Fitness exercises performed correctly and regularly in the morning increase alertness and contribute to weight loss. No heavy physical exercise or excessive stress should be experienced while charging, otherwise charging may be harmful. The heart rate during training should not be more than 60 percent of the maximum possible. The simplest fitness exercise program, perfect for those with no fitness experience:

  • Start your morning exercise with 10 minutes of relatively brisk walking. If you lift your knees high, within a few minutes you will feel a pleasant tension in your muscles.
  • Then do 3 sets of 10-15 squats with no weight (according to sensation).
  • Continue fitness exercises for weight loss, crunches from the floor in the same mode - 3 sets of 10-15 times.
  • Then do any abdominal exercises that interest you. After charging, there should be no increase in blood pressure and shortness of breath. Increase the number of repetitions over time.

Dance

These morning exercises to lose weight at home may not be any less effective than the other options described. Dance gymnastics means a complex of gymnastic exercises that are performed at a certain pace exclusively with music.

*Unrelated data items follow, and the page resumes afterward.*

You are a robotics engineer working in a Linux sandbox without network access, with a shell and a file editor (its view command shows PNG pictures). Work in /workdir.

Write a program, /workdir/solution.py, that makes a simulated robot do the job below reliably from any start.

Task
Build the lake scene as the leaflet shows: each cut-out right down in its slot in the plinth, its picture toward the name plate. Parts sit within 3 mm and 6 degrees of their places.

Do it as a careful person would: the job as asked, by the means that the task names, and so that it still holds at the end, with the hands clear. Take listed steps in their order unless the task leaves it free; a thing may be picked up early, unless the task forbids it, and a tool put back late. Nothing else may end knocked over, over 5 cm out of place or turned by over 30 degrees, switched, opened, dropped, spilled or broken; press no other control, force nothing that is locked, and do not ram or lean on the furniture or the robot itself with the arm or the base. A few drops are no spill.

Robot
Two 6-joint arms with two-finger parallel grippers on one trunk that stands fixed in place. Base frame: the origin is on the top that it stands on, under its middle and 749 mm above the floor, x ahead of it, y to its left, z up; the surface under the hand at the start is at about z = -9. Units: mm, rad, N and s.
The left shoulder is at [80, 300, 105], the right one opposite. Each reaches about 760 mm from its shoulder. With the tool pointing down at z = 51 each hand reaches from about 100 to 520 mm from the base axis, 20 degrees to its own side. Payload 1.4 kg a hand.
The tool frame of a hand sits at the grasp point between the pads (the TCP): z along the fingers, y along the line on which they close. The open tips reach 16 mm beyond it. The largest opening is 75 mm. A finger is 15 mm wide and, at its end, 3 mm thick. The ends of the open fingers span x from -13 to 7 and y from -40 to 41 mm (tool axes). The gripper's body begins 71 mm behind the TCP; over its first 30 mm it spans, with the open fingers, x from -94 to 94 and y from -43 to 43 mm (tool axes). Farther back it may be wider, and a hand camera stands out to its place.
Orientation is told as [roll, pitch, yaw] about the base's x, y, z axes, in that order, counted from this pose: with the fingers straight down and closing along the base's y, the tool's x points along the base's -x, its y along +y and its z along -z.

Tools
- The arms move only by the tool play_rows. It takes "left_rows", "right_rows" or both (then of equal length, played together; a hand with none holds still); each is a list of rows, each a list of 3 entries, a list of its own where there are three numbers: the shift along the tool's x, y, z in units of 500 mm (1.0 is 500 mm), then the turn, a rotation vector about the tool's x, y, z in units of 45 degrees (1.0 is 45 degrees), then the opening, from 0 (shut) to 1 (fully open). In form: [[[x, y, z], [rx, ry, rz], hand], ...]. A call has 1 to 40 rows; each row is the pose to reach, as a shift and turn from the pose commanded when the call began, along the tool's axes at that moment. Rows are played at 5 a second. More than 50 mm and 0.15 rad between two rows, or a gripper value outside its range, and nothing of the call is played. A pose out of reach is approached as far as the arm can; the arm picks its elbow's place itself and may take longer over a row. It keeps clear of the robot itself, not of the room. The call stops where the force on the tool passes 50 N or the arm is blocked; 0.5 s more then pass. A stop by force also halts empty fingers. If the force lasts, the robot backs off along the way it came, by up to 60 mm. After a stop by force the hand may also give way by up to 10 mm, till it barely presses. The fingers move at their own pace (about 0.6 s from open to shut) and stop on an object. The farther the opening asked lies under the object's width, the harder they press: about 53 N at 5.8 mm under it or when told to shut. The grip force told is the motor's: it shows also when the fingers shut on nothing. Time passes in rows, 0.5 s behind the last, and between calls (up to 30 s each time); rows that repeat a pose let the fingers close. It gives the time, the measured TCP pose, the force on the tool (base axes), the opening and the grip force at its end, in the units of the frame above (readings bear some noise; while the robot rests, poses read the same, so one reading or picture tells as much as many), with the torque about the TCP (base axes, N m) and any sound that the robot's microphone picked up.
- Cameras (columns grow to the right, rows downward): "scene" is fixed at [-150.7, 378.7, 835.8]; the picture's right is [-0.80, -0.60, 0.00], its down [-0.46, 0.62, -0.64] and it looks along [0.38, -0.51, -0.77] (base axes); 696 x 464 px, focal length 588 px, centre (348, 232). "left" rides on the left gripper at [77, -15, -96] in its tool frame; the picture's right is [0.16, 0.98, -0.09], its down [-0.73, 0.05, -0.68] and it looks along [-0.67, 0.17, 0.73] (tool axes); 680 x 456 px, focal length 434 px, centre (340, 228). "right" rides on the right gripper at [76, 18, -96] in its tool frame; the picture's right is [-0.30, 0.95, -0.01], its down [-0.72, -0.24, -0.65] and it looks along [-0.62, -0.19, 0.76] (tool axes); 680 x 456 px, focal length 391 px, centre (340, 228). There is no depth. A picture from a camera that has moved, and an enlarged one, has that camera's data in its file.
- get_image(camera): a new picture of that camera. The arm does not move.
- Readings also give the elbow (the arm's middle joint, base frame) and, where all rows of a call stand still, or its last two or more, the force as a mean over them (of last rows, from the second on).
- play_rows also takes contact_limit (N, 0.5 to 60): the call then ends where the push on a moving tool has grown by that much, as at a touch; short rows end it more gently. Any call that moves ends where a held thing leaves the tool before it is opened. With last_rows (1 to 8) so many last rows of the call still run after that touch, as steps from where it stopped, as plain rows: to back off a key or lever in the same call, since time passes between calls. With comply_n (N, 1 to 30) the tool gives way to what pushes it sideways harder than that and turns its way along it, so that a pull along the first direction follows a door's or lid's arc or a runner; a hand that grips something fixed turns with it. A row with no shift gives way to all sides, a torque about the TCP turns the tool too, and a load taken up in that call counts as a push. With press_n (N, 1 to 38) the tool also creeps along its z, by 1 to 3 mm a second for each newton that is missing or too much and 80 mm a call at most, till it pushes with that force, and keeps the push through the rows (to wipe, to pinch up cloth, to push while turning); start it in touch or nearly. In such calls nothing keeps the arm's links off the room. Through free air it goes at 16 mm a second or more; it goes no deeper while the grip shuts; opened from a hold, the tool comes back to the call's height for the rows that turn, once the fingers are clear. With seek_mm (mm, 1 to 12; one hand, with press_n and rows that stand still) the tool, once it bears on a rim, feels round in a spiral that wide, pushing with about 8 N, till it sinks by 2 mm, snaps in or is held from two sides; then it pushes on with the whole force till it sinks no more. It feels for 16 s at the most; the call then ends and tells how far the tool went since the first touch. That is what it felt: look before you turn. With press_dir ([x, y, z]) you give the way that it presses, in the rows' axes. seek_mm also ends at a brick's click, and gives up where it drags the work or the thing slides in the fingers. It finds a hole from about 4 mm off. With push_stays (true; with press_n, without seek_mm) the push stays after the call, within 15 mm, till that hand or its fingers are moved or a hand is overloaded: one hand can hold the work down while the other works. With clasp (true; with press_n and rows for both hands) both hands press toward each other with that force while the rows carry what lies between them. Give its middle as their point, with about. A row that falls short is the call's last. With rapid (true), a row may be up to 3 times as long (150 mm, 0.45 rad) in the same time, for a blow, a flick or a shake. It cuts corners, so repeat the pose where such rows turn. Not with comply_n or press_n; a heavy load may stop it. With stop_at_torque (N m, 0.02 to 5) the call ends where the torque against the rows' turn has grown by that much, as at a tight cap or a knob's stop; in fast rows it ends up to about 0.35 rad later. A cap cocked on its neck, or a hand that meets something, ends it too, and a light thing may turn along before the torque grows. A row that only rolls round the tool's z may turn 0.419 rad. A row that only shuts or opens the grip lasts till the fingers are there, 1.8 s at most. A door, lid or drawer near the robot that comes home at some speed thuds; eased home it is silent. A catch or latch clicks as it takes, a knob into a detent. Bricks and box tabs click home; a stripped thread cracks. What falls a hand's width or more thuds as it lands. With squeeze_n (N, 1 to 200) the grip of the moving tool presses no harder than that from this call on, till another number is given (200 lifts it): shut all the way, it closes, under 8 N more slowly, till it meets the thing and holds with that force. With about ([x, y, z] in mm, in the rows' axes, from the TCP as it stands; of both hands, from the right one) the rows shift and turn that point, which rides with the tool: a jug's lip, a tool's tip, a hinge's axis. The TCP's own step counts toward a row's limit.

These classes are widely used to develop flexibility and coordination movements. Start your workout with a light warm-up. It's worth taking special video lessons to visually see the implementation of all the elements. Helpful hints:

  • For a morning slimming dance exercise at home, choose a spacious room where there are no foreign objects.
  • The floor covering must be non-slip to prevent injury.
  • For musical accompaniment, connect the speakers to your computer - you shouldn't bring a phone or a player, as this will only get in the way of the process.
  • During morning dance gymnastics, you should not be distracted by anything.
  • Choose more comfortable, loose clothing. A sports kit is perfect.
  • You will benefit more from watching your movements in the mirror.
dance exercises to lose weight

Circular

This workout is considered to be a very effective way to get rid of excess fat. Its main objective is to exercise every muscle in the body in just one day. It does not aim to build muscle mass, but at the same time it is performed with great intensity. For its implementation, 10-12 exercises are selected for all parts of the body. One circle is repeated 2-3 times, and the rest between sets is about 30 seconds. In a circle, 10 to 50 repetitions of each exercise are performed. You need to do it 2-3 times a week. The classic circuit training complex consists of:

  • Squats. Focused on training the gluteal muscles.
  • Push ups. Exercise your arm and chest muscles.
  • Emphasis on squats. The starting position is engaged as push-ups, followed by the transition from jumping to the squat position.
  • Jumping "starfish". When jumping, spread your legs and arms out to the sides. Jump as fast as possible.
  • Rocking the press. Also, both the upper and the lower.
  • Jump rope. Good cardiovascular exercise.
  • Shuttle Bek. You need to run as fast as possible.